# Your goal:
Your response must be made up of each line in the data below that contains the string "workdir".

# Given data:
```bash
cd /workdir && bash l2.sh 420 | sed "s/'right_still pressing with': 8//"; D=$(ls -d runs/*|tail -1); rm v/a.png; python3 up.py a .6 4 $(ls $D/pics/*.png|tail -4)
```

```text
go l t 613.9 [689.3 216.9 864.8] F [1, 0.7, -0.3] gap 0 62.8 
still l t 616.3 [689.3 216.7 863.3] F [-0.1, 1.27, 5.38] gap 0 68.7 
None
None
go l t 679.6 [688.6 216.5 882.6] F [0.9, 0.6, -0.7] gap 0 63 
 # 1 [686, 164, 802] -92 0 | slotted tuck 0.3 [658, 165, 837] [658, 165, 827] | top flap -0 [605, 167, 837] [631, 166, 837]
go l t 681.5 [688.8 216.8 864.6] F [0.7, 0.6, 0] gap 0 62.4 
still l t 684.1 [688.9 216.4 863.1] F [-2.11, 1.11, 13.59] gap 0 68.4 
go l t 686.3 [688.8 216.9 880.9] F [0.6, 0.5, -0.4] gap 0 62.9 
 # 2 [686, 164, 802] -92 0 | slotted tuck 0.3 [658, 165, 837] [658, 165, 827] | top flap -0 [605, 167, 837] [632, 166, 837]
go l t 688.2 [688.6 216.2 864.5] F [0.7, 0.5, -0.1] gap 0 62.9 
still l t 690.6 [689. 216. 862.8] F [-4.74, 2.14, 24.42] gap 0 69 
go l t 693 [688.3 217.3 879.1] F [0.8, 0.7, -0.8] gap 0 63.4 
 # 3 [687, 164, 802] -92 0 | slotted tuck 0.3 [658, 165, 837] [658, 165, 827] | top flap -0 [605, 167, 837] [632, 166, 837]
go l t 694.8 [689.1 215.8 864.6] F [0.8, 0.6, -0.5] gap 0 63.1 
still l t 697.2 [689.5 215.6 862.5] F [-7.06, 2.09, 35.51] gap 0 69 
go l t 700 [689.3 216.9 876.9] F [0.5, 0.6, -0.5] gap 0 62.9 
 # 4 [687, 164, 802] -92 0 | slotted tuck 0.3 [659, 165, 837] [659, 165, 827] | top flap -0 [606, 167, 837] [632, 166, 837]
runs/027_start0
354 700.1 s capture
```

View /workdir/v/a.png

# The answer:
cd /workdir && bash l2.sh 420 | sed "s/'right_still pressing with': 8//"; D=$(ls -d runs/*|tail -1); rm v/a.png; python3 up.py a .6 4 $(ls $D/pics/*.png|tail -4)
View /workdir/v/a.png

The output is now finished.